The report calls on the U.S. government to work with the private sector and with allies to protect the security and resilience of the world’s undersea cables, screening foreign cable owners for security risks and increasing the funding for the Cable Ship Security Program. 

Undersea cables’ security is at risk from authoritarian governments, especially in Beijing, exerting control over companies that determine the internet’s physical layout to route global data more favorably, potentially for espionage. For example, the three Chinese-incorporated firms listed as owners of undersea cables — China Mobile, China Telecom and China Unicom—are all state-owned.

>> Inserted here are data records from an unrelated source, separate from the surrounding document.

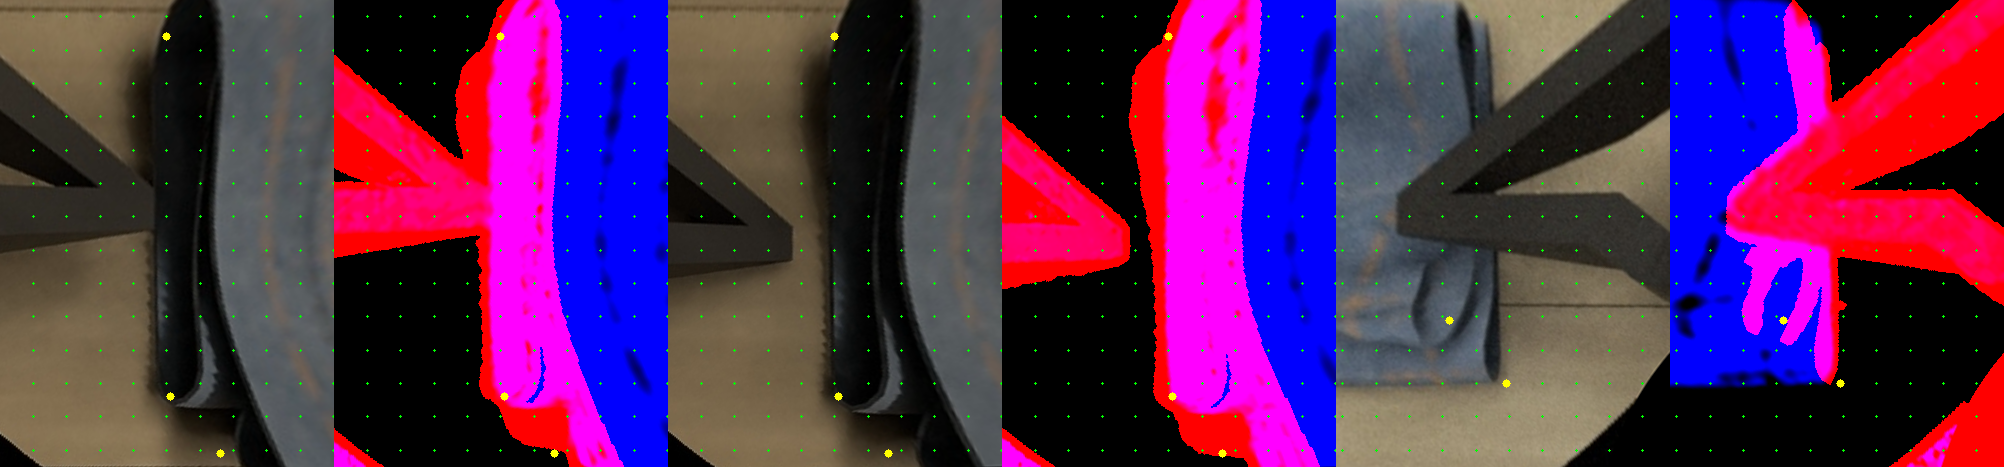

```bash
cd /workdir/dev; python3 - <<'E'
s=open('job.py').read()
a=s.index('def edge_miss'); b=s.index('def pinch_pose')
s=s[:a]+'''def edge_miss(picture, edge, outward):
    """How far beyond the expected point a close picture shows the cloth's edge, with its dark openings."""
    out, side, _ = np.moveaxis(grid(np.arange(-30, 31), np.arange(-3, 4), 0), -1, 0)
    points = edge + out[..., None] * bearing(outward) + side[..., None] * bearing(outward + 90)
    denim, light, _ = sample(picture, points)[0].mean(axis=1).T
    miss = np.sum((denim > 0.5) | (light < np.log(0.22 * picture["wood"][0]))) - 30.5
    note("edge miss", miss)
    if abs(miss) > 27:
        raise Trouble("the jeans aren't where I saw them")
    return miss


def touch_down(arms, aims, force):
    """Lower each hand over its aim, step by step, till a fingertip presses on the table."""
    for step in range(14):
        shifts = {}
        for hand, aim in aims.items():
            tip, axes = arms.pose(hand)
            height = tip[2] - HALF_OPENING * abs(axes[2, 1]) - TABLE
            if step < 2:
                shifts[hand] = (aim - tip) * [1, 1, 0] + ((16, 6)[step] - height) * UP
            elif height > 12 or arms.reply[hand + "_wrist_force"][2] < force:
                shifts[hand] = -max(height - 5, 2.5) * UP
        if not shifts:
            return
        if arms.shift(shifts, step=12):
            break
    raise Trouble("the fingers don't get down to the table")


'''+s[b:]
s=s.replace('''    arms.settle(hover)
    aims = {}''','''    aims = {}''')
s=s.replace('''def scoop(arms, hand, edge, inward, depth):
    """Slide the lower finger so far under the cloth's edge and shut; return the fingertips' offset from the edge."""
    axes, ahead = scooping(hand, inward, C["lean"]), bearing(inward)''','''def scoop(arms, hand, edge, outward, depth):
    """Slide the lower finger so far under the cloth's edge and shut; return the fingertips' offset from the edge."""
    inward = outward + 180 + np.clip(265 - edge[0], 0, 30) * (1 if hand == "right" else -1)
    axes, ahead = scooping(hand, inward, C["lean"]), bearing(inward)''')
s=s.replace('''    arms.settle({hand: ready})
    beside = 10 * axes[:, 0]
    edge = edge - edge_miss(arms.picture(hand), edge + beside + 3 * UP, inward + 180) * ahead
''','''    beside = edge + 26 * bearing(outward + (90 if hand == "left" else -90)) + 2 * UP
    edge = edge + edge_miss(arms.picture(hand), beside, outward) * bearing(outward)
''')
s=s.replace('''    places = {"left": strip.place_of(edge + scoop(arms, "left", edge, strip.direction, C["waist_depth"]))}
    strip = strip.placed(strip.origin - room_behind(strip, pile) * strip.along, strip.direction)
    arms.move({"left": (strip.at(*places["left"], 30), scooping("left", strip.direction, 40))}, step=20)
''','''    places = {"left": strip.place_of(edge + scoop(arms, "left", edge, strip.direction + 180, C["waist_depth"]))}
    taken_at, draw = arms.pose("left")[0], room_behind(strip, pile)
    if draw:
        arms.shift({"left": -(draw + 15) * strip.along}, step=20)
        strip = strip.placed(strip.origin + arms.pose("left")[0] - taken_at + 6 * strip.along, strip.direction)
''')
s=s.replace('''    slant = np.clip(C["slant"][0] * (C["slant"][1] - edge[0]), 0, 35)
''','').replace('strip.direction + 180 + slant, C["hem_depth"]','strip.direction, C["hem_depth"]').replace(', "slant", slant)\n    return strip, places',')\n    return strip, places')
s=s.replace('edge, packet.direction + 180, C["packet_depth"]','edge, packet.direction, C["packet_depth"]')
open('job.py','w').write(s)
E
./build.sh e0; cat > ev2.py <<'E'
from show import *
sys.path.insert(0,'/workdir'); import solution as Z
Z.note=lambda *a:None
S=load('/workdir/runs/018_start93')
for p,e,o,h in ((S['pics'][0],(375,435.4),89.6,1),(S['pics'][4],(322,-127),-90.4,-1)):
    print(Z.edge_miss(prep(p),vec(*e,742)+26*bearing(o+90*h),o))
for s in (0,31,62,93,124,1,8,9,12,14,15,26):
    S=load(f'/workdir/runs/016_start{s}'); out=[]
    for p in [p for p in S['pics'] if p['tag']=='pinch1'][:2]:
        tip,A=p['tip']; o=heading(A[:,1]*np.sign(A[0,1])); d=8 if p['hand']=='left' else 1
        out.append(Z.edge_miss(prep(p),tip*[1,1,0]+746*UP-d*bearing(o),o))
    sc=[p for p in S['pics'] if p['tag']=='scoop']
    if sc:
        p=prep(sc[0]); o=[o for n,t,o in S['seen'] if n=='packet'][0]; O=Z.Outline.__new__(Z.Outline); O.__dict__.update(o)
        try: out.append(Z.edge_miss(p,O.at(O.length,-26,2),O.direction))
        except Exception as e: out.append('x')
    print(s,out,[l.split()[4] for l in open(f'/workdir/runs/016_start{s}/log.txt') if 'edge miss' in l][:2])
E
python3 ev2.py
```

“Changes to traffic routing patterns generate profits for companies and can move new volumes of traffic through different countries’ borders. This can enable data interception and the development of technological dependence,” the report said.

Companies that manage undersea cables have begun to use network management systems to centralize control over components, which introduces new levels of operational security risk, according to the report.

“When these cable management tools are connected to the global internet, they expose undersea cables to new risks of hacking — both for monitoring cable traffic and disrupting it altogether,” the Atlantic Council said. 

With the growth of cloud computing, the data flowing over the internet has increased in volume, the report said. Additionally, with the pandemic promoting remote work, the sensitivity of data has grown commensurately.

The report focuses on how the U.S. government can increase security and resiliency in undersea cables. It included recommendations for the White House, the FCC, the State Department, cable owners and the major internet tech companies to increase cooperation, share threat information and study new methods of better protecting the cables.

“As the White House increasingly focuses on cybersecurity threats to the nation and the global community, including from the Chinese and Russian governments, it must prioritize investing in the security and resilience of the physical infrastructure that underpins internet communication worldwide,” the Atlantic Council wrote. “Failing to do so will only leave these systems more vulnerable to espionage and to potential disruption that cuts off data flows and harms economic and national security.”